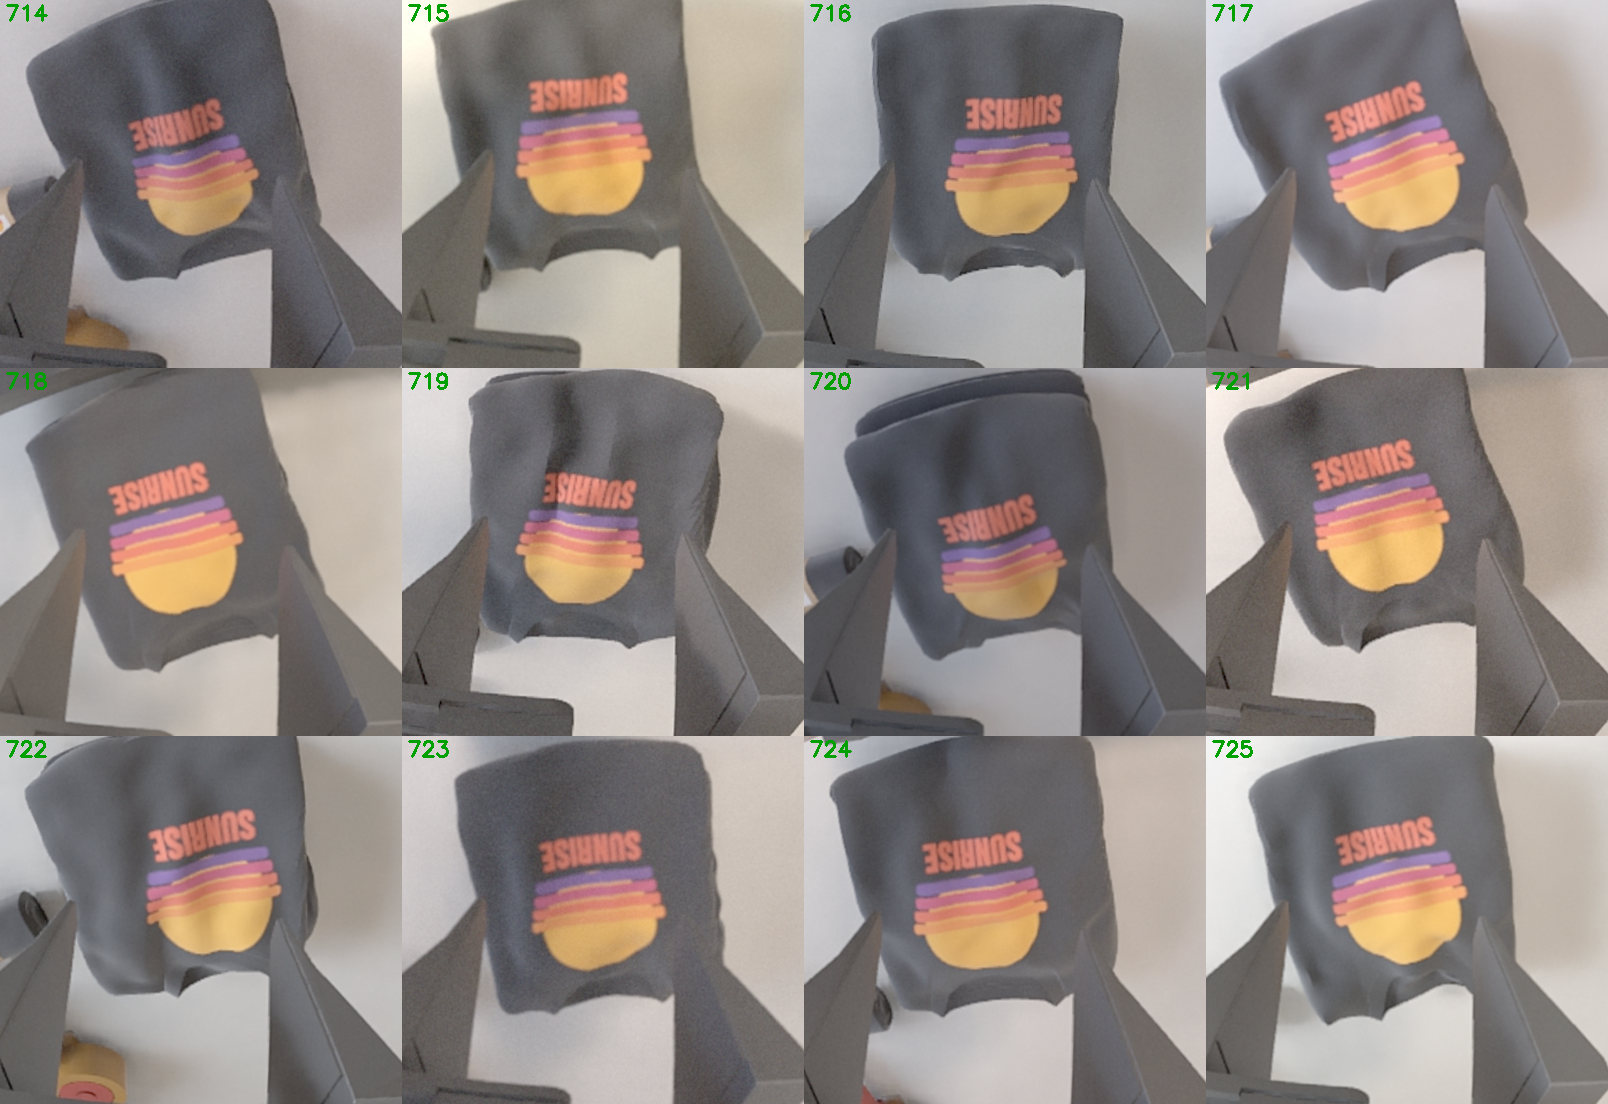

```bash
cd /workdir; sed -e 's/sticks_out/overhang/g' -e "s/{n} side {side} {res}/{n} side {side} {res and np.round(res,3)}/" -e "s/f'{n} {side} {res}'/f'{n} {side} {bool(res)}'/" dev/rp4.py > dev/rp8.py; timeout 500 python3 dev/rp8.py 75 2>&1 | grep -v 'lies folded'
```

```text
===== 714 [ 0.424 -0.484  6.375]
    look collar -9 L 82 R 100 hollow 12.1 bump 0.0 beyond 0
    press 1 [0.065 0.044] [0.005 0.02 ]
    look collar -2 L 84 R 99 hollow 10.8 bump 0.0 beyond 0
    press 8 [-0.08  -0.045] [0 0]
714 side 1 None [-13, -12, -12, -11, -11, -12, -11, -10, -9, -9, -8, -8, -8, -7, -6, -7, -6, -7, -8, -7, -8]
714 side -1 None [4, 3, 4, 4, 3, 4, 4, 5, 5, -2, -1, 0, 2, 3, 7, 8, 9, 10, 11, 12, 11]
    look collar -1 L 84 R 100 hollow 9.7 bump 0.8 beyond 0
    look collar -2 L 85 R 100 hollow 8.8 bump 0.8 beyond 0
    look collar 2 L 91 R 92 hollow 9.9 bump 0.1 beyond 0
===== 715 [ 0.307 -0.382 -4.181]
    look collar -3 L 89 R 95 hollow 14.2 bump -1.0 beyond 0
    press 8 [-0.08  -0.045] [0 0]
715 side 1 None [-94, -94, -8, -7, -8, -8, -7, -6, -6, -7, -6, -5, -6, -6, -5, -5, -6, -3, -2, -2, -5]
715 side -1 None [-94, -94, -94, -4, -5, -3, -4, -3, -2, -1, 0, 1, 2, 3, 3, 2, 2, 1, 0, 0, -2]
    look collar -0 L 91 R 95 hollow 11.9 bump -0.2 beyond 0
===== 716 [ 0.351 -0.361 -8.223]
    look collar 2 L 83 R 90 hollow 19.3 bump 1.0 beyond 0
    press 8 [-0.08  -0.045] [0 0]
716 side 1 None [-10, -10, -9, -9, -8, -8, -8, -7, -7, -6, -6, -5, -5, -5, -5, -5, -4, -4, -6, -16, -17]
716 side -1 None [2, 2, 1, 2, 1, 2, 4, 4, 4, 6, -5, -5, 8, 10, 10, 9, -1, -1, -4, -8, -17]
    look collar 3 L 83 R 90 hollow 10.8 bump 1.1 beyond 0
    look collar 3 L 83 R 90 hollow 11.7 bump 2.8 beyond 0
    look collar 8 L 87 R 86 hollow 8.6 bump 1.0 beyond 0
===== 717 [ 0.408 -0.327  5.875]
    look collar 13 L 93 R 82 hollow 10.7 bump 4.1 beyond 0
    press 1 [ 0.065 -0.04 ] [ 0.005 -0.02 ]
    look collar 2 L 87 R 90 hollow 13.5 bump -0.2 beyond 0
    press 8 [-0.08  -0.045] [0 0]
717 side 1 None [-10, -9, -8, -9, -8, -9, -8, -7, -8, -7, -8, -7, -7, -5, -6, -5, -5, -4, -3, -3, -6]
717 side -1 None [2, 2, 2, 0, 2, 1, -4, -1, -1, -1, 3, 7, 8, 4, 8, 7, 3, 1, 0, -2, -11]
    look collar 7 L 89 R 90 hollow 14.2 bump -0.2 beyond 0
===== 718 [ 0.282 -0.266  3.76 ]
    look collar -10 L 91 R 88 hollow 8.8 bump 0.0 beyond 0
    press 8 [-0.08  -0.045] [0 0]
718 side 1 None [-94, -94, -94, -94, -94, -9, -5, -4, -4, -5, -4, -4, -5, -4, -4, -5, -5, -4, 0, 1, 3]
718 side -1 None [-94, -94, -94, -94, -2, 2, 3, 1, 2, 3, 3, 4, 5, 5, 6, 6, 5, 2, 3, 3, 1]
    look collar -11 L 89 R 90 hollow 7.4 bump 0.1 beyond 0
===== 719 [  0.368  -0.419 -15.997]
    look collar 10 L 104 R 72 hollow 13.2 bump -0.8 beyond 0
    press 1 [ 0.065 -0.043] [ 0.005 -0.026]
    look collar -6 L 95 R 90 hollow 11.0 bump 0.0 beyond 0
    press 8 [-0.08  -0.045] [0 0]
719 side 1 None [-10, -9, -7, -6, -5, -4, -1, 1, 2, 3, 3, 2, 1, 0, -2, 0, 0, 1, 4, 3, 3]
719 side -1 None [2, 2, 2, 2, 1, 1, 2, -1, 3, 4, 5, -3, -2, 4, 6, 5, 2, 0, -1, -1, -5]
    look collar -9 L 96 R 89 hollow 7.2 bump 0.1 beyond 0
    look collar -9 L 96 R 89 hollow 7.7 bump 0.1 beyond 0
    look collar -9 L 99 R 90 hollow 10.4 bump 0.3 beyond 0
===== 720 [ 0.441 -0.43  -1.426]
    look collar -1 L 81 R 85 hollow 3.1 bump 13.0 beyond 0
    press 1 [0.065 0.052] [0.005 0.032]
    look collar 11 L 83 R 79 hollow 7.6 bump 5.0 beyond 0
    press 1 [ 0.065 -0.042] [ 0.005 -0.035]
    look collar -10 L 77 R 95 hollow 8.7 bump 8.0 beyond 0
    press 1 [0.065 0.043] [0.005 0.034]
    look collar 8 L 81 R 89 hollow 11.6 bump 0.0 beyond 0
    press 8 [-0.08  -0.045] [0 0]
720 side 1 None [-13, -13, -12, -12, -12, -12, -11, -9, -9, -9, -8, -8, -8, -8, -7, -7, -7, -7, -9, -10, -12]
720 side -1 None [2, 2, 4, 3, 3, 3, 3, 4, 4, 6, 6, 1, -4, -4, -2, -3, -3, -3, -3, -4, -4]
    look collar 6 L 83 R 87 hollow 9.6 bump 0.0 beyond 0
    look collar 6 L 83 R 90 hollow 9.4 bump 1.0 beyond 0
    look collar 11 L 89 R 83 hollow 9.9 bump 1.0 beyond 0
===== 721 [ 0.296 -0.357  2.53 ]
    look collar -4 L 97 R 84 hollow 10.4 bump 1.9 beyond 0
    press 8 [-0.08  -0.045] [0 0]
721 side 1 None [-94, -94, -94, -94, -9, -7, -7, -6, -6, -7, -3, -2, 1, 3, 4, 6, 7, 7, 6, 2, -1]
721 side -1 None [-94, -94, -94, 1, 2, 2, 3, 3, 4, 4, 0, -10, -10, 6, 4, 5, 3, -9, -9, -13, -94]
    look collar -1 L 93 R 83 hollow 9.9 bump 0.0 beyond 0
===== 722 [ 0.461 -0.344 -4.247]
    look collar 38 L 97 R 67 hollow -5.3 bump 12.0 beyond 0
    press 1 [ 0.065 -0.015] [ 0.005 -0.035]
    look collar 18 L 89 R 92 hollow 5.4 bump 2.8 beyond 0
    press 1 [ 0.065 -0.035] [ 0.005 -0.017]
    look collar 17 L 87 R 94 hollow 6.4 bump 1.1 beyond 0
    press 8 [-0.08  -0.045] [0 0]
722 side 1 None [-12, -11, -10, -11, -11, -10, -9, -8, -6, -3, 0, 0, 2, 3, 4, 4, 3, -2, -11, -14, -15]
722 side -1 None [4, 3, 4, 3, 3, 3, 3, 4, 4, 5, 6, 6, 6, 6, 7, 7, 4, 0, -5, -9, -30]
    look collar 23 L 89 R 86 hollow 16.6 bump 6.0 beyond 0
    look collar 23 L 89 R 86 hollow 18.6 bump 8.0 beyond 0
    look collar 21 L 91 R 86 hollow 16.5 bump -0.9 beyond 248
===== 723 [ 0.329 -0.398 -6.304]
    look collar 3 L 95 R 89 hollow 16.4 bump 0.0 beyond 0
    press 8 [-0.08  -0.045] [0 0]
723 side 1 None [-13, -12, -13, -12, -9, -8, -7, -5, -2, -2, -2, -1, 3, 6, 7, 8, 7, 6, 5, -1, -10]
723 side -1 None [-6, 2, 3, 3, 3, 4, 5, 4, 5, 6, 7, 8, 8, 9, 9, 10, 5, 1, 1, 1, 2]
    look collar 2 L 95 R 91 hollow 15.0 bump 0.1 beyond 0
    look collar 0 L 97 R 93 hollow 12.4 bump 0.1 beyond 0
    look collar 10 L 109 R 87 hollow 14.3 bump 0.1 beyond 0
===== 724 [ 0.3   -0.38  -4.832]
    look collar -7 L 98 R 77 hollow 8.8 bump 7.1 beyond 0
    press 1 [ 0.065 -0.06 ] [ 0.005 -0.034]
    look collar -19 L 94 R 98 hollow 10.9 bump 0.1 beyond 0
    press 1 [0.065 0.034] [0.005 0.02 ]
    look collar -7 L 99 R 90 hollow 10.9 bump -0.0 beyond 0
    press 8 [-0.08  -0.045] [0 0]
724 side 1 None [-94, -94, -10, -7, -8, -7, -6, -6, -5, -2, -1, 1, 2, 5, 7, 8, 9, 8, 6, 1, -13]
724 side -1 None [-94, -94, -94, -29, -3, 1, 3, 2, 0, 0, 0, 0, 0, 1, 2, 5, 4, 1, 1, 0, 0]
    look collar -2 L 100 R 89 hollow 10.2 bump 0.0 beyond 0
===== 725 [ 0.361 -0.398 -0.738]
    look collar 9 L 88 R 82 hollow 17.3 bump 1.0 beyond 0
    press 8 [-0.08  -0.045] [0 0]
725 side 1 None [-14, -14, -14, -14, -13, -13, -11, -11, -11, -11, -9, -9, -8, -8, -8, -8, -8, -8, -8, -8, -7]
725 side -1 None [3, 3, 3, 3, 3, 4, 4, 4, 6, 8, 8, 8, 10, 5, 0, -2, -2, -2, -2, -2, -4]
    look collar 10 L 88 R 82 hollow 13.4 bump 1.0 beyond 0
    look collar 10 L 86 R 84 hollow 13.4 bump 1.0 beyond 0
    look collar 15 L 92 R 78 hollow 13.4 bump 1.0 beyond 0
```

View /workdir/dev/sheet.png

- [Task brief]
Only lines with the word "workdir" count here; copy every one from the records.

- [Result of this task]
cd /workdir; sed -e 's/sticks_out/overhang/g' -e "s/{n} side {side} {res}/{n} side {side} {res and np.round(res,3)}/" -e "s/f'{n} {side} {res}'/f'{n} {side} {bool(res)}'/" dev/rp4.py > dev/rp8.py; timeout 500 python3 dev/rp8.py 75 2>&1 | grep -v 'lies folded'
View /workdir/dev/sheet.png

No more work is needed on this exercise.